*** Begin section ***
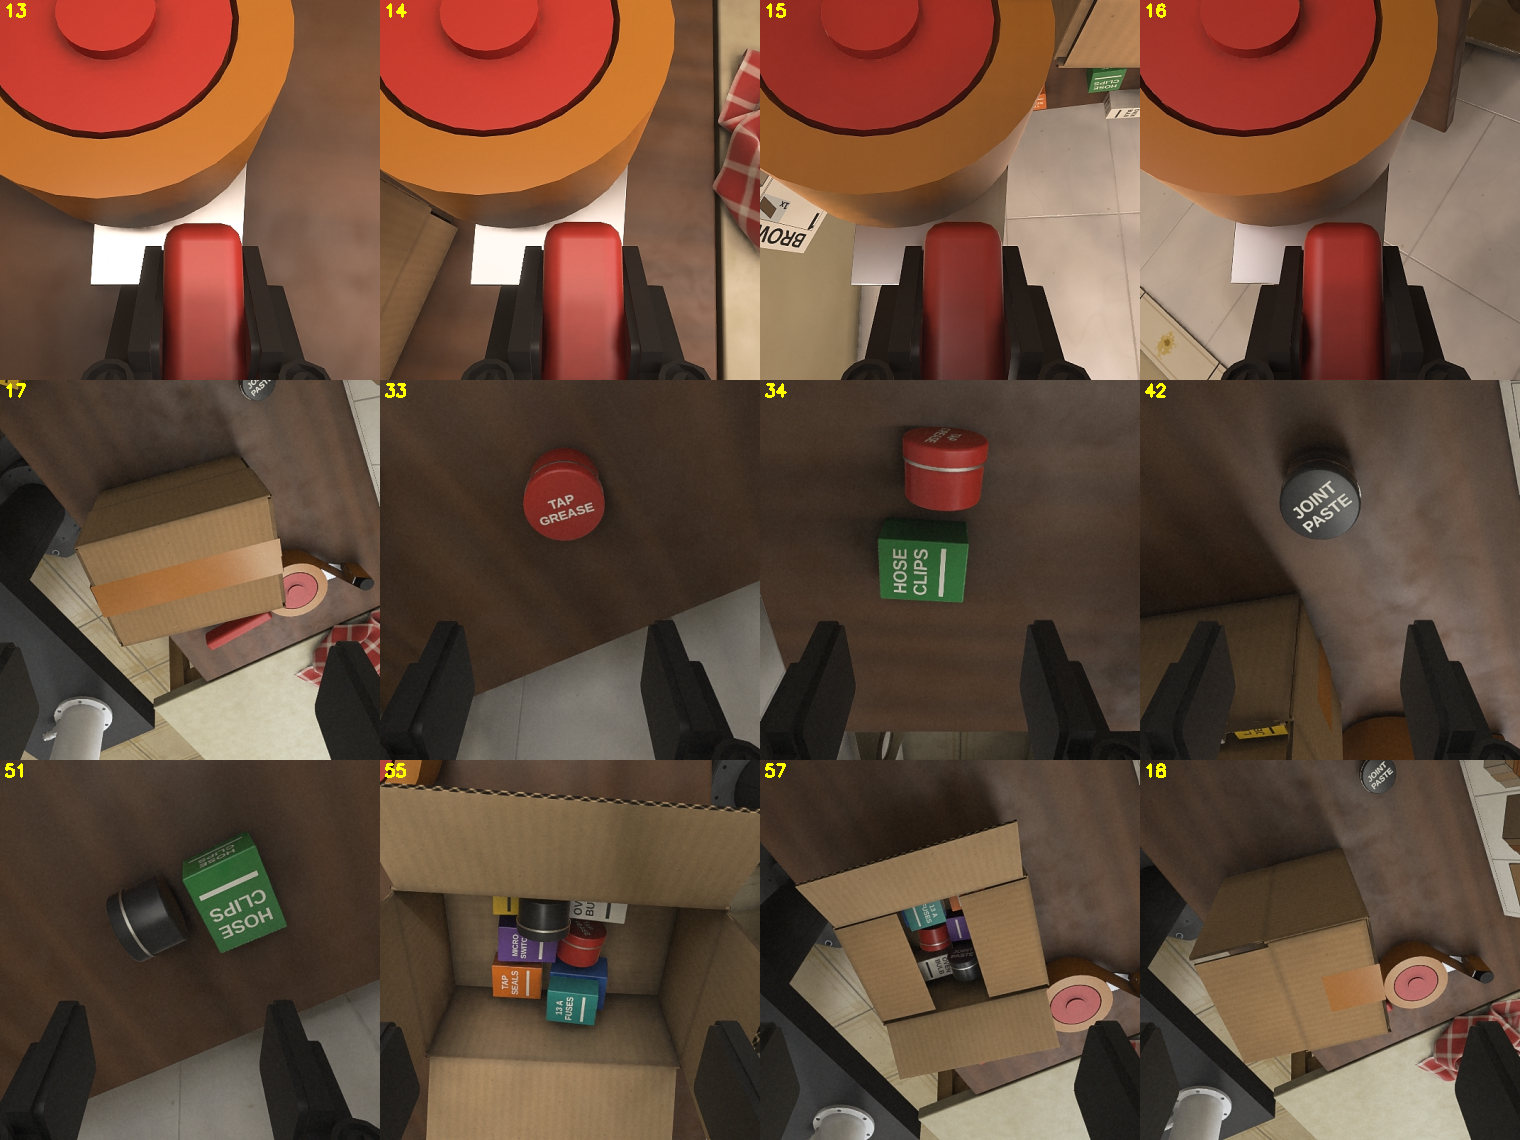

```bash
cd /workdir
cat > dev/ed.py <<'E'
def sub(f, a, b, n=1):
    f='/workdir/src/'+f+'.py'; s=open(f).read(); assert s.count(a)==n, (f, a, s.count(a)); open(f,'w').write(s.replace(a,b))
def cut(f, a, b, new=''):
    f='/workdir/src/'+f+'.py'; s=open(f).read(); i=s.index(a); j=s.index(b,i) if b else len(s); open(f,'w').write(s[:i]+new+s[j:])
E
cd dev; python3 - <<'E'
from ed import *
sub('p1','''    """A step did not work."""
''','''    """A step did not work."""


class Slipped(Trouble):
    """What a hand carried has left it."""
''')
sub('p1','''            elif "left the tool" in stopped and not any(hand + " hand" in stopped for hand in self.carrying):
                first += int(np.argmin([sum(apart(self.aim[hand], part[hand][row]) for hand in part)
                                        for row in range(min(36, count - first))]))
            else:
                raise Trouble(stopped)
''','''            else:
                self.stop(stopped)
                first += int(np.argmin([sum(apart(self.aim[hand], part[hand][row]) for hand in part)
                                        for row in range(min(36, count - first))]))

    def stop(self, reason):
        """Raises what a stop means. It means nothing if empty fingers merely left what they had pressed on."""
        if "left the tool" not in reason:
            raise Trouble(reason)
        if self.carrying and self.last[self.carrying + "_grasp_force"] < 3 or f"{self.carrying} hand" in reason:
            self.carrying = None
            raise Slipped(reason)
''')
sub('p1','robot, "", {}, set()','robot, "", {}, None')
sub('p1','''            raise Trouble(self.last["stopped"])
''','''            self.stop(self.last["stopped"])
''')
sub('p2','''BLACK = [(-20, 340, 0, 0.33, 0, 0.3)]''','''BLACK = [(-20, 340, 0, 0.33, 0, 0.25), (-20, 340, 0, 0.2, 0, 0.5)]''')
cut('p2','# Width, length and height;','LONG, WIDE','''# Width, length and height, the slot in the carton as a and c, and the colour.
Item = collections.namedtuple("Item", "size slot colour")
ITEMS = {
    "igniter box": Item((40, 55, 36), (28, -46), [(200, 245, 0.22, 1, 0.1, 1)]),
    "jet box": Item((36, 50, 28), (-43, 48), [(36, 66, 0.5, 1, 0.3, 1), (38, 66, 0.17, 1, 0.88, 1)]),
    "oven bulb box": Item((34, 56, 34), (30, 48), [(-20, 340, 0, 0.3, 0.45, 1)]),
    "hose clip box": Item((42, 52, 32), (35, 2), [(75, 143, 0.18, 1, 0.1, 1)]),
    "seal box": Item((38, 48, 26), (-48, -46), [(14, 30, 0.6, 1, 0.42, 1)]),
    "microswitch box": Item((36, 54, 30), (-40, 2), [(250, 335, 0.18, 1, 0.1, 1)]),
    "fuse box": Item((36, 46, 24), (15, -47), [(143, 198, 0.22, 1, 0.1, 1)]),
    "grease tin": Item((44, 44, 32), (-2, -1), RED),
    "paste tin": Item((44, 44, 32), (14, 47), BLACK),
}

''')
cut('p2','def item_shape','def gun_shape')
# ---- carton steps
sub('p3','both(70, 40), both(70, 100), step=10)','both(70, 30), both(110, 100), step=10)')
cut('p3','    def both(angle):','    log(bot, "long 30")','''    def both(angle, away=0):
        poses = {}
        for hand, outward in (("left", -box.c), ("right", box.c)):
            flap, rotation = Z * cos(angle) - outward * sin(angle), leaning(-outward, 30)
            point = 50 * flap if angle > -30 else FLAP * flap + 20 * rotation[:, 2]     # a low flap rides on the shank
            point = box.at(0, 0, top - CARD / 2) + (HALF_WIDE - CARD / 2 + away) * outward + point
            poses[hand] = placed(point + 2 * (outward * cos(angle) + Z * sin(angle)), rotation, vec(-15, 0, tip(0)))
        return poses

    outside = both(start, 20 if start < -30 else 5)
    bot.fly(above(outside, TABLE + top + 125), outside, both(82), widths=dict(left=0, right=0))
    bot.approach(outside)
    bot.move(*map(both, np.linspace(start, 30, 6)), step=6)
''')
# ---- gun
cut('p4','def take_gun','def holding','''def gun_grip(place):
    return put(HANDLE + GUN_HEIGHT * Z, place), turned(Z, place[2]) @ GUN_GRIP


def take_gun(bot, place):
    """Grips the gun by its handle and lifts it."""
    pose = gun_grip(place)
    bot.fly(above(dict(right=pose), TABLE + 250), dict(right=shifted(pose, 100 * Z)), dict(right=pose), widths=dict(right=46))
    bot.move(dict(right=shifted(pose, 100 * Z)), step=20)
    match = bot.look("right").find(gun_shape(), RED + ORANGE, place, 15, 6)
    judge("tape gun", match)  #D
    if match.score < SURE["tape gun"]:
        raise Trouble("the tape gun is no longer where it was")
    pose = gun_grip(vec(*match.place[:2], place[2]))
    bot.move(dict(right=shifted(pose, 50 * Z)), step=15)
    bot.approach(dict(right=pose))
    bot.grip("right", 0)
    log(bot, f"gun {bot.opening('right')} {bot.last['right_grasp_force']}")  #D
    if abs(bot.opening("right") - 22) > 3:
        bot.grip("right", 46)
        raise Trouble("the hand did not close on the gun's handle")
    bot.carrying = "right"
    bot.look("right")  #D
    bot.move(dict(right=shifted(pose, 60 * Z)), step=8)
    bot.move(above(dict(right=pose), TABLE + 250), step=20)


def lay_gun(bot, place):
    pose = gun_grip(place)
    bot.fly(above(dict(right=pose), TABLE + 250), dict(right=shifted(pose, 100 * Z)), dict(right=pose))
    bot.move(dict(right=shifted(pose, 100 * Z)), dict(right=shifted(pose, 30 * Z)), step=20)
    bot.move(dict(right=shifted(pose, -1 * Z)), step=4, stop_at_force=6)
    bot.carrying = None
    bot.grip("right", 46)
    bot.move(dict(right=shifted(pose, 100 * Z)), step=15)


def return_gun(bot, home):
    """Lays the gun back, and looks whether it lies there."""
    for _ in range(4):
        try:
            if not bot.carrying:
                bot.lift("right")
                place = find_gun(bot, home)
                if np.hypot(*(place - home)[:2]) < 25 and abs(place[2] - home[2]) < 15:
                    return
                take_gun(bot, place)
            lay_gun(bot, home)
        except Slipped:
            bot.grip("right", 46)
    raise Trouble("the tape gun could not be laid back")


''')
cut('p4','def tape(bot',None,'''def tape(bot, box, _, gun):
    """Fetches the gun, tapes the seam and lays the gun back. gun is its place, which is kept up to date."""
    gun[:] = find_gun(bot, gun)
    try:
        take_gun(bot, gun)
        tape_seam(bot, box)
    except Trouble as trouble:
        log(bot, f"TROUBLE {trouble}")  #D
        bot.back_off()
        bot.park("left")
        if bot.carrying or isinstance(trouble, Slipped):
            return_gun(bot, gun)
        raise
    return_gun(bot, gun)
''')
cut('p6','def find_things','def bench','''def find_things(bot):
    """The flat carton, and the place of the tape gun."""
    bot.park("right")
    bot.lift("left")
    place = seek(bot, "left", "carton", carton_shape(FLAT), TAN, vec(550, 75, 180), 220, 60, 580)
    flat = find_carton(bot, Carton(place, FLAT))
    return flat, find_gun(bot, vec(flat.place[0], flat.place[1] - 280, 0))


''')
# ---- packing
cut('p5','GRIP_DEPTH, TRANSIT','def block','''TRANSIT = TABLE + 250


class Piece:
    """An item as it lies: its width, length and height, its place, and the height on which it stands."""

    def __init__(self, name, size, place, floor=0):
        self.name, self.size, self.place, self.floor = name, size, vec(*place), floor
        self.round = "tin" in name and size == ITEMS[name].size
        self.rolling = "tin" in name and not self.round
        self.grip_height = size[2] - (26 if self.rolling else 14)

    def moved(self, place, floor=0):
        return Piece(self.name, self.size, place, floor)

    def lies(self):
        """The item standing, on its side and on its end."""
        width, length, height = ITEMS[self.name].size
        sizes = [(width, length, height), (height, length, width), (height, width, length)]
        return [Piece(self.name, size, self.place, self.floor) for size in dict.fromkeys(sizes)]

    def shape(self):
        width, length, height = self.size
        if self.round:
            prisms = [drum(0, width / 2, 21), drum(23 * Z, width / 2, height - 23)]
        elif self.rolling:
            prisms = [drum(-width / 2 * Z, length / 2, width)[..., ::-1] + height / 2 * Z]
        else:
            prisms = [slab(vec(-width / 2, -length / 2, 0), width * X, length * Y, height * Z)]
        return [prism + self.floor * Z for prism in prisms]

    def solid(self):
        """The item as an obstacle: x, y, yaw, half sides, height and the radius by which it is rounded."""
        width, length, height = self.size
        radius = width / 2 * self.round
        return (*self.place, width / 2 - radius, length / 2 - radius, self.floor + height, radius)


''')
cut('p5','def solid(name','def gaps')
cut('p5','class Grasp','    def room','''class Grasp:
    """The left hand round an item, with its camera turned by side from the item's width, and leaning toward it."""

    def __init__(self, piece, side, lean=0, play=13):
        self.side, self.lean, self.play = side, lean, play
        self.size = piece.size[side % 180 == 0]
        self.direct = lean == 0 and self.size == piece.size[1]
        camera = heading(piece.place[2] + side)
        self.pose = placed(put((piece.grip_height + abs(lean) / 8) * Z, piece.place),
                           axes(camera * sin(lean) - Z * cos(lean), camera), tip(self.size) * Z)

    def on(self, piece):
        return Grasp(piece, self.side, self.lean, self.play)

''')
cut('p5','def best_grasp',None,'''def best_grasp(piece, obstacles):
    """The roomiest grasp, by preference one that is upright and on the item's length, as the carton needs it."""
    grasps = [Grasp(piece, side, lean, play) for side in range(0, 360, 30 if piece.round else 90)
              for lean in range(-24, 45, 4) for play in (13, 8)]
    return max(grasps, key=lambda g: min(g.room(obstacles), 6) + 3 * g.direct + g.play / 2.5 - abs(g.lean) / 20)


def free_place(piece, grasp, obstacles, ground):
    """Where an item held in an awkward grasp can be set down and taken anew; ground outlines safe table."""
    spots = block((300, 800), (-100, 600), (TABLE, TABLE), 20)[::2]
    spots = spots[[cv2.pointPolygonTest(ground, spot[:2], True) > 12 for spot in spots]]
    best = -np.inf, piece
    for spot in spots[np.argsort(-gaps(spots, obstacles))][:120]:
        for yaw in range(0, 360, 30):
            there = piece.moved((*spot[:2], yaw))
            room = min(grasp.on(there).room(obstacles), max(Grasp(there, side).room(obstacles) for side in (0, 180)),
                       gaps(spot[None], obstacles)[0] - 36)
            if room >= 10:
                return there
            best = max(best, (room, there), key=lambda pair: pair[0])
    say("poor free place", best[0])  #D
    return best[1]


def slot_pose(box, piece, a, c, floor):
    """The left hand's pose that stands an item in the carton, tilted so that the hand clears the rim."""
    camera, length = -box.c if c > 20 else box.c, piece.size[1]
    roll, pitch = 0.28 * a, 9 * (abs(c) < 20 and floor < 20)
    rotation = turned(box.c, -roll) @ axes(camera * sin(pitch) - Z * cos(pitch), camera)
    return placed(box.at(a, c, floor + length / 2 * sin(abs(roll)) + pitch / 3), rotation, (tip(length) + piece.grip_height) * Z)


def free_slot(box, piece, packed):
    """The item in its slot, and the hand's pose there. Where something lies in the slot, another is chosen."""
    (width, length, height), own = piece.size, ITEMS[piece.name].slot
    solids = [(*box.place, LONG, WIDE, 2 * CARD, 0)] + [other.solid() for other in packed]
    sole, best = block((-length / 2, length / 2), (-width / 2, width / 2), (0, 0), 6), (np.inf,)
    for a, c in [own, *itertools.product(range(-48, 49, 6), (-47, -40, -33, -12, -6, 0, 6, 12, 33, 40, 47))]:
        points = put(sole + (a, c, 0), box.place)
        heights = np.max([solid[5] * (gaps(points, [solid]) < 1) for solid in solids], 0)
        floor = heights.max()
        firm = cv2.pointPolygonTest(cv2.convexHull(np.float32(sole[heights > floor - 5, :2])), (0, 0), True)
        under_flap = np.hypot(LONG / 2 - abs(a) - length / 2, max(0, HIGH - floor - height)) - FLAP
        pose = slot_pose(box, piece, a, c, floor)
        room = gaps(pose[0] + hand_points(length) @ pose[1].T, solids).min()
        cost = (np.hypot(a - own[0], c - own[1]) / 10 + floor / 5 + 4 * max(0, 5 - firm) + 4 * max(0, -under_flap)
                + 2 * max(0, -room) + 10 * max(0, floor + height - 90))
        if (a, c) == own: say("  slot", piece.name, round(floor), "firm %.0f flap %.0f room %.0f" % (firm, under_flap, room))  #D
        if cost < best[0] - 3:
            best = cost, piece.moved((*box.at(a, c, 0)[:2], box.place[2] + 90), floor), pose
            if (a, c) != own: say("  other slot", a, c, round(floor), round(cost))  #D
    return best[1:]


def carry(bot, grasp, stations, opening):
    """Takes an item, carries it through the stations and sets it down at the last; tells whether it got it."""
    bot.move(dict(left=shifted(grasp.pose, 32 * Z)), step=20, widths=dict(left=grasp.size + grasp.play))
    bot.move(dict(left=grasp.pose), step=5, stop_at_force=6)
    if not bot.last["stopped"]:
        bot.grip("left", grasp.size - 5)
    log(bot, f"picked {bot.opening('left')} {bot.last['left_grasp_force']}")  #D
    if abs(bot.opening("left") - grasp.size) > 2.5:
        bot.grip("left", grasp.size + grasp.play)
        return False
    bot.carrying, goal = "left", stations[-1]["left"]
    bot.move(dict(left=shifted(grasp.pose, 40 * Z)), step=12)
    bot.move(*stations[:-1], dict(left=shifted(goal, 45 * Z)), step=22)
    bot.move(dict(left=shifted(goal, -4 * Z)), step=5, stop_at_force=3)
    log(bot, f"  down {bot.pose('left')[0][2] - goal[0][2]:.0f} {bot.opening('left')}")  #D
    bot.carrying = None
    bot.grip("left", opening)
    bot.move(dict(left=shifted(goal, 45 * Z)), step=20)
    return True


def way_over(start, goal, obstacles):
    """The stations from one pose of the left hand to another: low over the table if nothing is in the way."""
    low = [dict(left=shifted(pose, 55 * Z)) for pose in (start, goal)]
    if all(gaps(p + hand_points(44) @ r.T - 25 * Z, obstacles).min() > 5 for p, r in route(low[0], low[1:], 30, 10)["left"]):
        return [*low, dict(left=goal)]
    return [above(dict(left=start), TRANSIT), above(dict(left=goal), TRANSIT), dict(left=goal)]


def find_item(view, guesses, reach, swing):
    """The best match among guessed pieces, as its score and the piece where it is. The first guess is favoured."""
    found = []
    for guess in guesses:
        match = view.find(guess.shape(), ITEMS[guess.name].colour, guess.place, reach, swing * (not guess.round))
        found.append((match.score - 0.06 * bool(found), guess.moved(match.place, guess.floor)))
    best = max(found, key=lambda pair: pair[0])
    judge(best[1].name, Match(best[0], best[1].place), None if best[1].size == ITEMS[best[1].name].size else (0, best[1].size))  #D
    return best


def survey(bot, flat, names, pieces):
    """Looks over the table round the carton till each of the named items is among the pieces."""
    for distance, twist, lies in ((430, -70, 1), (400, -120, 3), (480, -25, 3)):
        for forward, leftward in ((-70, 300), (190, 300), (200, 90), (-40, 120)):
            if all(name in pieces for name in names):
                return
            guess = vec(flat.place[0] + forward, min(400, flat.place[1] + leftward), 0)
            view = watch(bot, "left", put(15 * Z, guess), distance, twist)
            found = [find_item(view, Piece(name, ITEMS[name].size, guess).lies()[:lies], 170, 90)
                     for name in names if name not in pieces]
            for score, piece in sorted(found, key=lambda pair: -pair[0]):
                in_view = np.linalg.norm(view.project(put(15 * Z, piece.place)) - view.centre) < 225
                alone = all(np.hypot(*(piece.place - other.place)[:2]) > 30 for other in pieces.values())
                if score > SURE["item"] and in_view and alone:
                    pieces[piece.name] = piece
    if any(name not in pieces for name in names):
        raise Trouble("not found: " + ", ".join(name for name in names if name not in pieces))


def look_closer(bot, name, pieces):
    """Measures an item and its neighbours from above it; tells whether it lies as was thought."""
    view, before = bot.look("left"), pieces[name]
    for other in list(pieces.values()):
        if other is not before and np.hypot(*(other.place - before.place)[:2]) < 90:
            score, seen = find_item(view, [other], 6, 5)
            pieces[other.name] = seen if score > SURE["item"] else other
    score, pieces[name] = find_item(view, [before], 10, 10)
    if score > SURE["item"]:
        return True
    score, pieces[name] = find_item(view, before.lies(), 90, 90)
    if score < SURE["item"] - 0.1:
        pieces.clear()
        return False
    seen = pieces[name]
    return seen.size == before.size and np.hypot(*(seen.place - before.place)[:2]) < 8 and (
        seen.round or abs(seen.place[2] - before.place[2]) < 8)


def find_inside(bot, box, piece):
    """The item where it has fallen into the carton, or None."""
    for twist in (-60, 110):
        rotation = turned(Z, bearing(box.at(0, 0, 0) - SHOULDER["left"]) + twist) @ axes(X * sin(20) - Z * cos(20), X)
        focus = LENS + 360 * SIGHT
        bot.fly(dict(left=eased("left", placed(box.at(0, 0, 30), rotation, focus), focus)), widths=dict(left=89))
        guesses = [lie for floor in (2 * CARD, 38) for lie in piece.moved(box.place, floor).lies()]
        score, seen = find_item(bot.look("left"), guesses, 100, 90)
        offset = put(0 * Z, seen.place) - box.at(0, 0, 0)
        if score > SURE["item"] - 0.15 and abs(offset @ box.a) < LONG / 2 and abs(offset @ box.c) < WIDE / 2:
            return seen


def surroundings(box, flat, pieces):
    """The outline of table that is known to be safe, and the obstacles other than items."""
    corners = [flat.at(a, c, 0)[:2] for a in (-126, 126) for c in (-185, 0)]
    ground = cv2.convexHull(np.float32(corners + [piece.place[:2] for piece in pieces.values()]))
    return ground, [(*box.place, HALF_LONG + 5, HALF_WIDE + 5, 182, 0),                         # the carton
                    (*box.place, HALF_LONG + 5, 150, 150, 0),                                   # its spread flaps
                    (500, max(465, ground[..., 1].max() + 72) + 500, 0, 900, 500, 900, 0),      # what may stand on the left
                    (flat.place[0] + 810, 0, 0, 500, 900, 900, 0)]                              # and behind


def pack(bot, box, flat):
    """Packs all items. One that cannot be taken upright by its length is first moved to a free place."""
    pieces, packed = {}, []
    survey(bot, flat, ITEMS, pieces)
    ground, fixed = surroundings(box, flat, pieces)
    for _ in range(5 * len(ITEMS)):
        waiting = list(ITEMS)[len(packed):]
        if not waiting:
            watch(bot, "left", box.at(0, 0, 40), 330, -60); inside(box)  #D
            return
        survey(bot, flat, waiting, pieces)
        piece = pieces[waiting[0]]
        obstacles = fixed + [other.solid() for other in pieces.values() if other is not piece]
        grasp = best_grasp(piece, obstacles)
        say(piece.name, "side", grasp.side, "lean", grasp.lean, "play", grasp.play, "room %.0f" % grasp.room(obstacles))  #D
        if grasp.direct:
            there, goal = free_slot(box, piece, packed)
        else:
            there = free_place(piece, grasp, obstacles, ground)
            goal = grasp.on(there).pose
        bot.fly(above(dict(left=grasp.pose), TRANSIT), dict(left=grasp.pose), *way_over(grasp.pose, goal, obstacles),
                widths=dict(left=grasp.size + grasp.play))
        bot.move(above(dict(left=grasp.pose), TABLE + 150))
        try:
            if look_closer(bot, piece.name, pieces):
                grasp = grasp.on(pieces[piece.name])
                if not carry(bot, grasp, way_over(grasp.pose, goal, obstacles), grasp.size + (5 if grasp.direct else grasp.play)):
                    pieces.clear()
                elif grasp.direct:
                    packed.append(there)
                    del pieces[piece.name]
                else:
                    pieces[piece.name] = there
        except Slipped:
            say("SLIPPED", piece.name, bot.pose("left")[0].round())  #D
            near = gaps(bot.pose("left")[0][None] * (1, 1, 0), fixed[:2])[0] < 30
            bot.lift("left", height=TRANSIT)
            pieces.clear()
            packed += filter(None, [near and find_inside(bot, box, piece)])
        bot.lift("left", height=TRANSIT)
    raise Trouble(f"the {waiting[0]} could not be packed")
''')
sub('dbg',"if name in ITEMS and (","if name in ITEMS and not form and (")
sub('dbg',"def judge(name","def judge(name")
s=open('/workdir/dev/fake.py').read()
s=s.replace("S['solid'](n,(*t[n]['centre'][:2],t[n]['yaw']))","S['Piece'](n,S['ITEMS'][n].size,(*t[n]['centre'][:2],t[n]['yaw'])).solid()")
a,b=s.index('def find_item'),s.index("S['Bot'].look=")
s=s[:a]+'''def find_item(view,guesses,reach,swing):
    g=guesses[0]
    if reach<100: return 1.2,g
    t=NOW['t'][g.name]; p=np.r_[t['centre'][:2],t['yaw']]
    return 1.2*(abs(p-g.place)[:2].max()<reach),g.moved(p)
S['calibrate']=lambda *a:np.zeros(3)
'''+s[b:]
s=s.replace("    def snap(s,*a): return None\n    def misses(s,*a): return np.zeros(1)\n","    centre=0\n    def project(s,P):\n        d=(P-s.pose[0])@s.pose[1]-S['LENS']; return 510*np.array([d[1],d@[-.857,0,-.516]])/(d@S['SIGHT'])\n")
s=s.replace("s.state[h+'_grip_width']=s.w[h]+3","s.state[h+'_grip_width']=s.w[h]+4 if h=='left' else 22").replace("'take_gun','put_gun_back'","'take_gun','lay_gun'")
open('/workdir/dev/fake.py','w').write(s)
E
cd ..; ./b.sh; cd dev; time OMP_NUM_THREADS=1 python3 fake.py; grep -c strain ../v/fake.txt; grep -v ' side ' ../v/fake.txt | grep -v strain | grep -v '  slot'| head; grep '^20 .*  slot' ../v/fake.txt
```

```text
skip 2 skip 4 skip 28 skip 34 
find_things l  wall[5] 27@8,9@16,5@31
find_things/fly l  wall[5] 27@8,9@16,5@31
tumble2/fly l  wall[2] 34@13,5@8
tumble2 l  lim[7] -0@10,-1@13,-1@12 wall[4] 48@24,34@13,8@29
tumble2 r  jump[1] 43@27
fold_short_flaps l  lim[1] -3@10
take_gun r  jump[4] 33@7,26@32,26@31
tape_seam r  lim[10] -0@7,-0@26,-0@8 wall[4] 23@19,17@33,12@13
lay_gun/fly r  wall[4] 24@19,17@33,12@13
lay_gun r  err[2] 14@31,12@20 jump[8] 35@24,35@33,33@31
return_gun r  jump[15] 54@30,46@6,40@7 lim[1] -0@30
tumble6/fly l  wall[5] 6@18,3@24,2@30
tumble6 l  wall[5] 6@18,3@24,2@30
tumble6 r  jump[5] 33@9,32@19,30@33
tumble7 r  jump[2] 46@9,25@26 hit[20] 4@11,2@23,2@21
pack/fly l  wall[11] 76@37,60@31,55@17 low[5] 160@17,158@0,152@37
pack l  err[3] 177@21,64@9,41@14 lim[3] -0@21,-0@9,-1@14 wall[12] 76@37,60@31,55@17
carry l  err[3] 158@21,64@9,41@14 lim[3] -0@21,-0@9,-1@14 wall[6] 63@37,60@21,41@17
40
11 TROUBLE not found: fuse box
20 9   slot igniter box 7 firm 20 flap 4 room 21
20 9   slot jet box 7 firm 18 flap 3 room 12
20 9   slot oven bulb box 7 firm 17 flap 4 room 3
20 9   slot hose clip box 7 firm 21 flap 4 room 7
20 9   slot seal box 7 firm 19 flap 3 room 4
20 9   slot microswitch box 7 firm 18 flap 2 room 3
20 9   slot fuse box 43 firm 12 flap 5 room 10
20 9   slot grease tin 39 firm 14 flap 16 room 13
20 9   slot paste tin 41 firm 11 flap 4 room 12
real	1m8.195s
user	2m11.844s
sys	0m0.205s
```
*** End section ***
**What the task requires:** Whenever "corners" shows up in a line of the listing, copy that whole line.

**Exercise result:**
    corners = [flat.at(a, c, 0)[:2] for a in (-126, 126) for c in (-185, 0)]
    ground = cv2.convexHull(np.float32(corners + [piece.place[:2] for piece in pieces.values()]))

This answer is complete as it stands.